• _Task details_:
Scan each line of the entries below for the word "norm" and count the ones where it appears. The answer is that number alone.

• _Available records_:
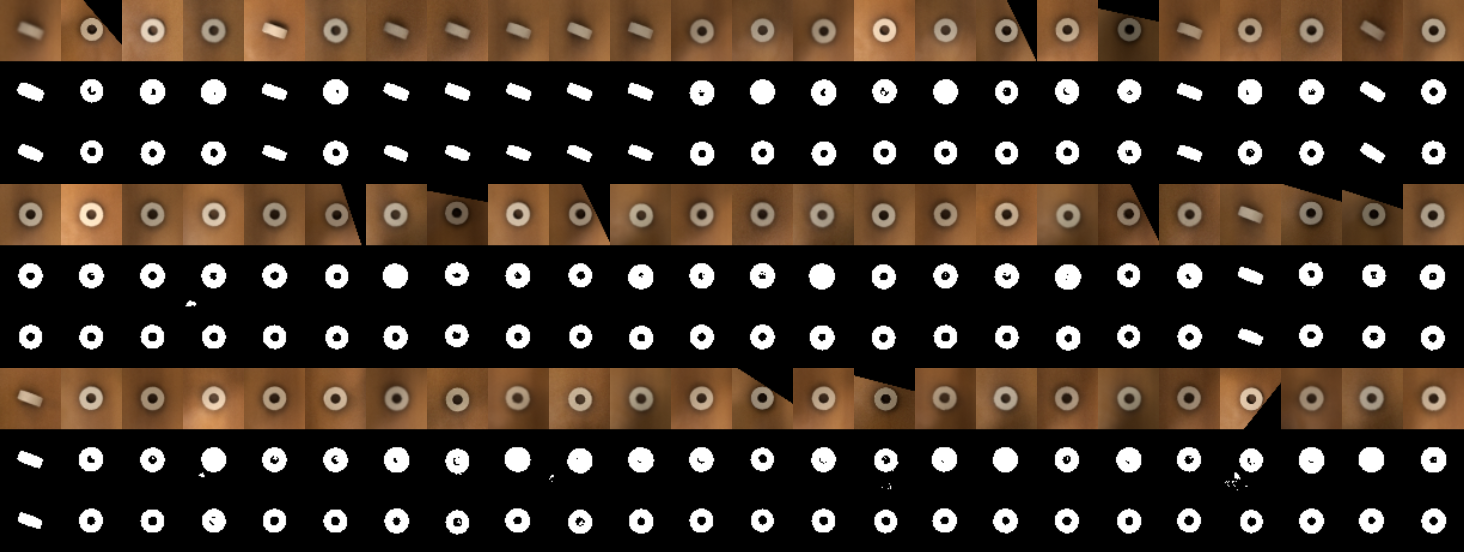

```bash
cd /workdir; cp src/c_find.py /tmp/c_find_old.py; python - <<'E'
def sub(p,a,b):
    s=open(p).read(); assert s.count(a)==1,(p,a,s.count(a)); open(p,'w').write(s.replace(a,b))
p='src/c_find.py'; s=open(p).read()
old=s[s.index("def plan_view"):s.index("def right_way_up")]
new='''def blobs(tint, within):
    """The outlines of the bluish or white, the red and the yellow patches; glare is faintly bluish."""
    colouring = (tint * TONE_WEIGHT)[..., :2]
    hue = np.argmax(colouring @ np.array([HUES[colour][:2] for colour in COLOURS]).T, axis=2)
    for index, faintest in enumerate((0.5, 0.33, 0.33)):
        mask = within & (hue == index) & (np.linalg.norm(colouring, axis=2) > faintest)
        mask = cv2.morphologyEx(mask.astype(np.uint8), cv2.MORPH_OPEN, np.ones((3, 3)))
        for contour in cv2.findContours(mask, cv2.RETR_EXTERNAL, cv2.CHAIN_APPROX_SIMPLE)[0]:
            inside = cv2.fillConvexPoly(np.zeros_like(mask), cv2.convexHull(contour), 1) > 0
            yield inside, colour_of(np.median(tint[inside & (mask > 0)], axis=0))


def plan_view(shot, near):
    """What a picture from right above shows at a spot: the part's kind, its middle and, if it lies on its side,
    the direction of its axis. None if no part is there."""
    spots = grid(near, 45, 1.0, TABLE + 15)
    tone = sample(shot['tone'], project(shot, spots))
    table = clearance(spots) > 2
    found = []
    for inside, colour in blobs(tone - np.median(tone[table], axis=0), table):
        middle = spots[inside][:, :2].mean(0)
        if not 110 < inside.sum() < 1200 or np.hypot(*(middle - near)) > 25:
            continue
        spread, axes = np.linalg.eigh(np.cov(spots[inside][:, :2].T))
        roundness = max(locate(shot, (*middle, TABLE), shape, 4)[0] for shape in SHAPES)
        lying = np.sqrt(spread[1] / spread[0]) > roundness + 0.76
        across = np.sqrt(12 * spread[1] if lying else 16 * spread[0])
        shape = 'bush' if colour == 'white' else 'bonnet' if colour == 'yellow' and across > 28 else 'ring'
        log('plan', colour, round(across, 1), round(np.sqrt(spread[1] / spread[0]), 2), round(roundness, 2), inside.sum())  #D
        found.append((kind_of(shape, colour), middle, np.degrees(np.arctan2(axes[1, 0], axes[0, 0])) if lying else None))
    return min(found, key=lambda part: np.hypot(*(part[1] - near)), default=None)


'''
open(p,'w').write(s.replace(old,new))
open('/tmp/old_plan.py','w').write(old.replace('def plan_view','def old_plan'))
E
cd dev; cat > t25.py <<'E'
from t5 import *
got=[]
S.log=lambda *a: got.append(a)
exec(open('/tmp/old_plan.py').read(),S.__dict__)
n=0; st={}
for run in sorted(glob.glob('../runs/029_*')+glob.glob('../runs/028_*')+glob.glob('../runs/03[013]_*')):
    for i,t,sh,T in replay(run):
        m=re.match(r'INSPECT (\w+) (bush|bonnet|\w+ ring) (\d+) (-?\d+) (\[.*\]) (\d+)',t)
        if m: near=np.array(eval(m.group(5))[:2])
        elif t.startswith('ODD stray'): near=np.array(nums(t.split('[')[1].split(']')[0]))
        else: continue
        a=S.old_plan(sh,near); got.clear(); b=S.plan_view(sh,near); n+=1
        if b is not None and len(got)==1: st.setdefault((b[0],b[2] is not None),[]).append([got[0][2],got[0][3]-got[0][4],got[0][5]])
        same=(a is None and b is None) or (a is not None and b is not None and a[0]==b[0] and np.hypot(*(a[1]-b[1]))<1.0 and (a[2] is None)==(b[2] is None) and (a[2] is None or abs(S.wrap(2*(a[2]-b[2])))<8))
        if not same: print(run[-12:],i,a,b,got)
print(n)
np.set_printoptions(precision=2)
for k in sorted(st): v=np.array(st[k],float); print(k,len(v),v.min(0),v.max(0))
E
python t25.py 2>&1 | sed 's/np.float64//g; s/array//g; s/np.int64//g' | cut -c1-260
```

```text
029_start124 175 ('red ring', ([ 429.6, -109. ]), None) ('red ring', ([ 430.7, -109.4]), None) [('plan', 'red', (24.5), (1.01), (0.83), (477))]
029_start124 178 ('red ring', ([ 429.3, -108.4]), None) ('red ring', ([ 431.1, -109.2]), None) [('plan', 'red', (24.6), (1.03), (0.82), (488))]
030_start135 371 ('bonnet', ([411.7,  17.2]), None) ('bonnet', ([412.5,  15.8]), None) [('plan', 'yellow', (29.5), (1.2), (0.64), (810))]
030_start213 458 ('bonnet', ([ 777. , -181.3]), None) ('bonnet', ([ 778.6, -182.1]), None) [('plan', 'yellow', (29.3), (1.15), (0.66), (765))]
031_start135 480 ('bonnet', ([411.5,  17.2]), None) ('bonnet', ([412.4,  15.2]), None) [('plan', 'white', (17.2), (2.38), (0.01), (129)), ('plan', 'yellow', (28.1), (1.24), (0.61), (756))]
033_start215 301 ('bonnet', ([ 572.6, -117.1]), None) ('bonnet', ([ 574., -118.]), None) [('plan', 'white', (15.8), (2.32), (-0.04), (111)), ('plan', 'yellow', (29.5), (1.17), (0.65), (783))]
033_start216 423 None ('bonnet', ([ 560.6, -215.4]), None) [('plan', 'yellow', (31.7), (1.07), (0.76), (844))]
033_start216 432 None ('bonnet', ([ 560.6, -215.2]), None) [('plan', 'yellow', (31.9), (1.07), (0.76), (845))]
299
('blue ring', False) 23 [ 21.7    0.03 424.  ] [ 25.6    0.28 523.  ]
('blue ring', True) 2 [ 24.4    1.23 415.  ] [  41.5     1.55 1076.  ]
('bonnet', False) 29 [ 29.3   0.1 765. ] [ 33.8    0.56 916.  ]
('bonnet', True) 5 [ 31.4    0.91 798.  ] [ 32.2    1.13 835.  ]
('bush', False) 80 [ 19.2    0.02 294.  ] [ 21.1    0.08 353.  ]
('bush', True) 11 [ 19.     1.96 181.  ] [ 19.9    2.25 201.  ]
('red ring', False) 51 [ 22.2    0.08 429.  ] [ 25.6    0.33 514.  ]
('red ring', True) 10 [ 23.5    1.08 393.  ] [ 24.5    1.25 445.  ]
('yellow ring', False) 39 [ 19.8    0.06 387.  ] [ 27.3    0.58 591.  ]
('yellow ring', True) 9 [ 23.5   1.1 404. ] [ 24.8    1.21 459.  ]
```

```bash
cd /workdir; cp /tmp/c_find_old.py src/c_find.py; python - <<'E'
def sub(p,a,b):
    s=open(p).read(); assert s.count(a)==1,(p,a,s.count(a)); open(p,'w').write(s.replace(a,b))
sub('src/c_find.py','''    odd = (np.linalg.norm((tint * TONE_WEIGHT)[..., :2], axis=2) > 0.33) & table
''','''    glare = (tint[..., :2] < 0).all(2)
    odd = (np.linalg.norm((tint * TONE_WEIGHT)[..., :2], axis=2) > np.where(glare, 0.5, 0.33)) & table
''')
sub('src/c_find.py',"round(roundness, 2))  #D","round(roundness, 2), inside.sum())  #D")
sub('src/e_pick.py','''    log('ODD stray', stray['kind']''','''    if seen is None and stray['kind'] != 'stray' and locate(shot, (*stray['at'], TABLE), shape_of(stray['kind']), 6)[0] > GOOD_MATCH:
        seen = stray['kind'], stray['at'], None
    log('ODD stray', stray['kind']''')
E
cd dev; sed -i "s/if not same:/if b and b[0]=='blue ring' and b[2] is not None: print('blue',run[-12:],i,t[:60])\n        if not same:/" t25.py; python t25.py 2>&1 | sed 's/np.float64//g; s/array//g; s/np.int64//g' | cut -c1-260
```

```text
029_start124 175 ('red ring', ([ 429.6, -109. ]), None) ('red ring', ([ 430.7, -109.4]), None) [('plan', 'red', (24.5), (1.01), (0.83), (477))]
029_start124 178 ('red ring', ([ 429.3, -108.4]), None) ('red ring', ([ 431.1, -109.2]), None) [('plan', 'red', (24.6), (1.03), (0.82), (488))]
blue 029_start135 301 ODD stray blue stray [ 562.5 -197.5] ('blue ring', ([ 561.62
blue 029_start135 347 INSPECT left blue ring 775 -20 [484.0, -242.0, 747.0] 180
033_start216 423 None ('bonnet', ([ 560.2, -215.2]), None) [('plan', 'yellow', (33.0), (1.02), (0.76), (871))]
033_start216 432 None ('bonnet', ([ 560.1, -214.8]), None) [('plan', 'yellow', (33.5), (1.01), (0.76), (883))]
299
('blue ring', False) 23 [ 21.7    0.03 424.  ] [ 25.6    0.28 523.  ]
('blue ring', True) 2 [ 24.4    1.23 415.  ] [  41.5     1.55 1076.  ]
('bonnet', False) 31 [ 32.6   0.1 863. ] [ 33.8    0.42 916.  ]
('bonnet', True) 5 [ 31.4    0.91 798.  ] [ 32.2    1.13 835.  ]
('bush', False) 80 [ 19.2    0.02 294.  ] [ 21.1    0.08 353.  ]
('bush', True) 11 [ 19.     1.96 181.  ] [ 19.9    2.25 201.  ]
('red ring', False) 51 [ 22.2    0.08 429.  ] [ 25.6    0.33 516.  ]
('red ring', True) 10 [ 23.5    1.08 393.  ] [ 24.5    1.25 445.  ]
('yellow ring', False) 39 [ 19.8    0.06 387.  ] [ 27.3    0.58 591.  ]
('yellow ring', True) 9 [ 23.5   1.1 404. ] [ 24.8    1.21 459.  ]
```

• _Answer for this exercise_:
3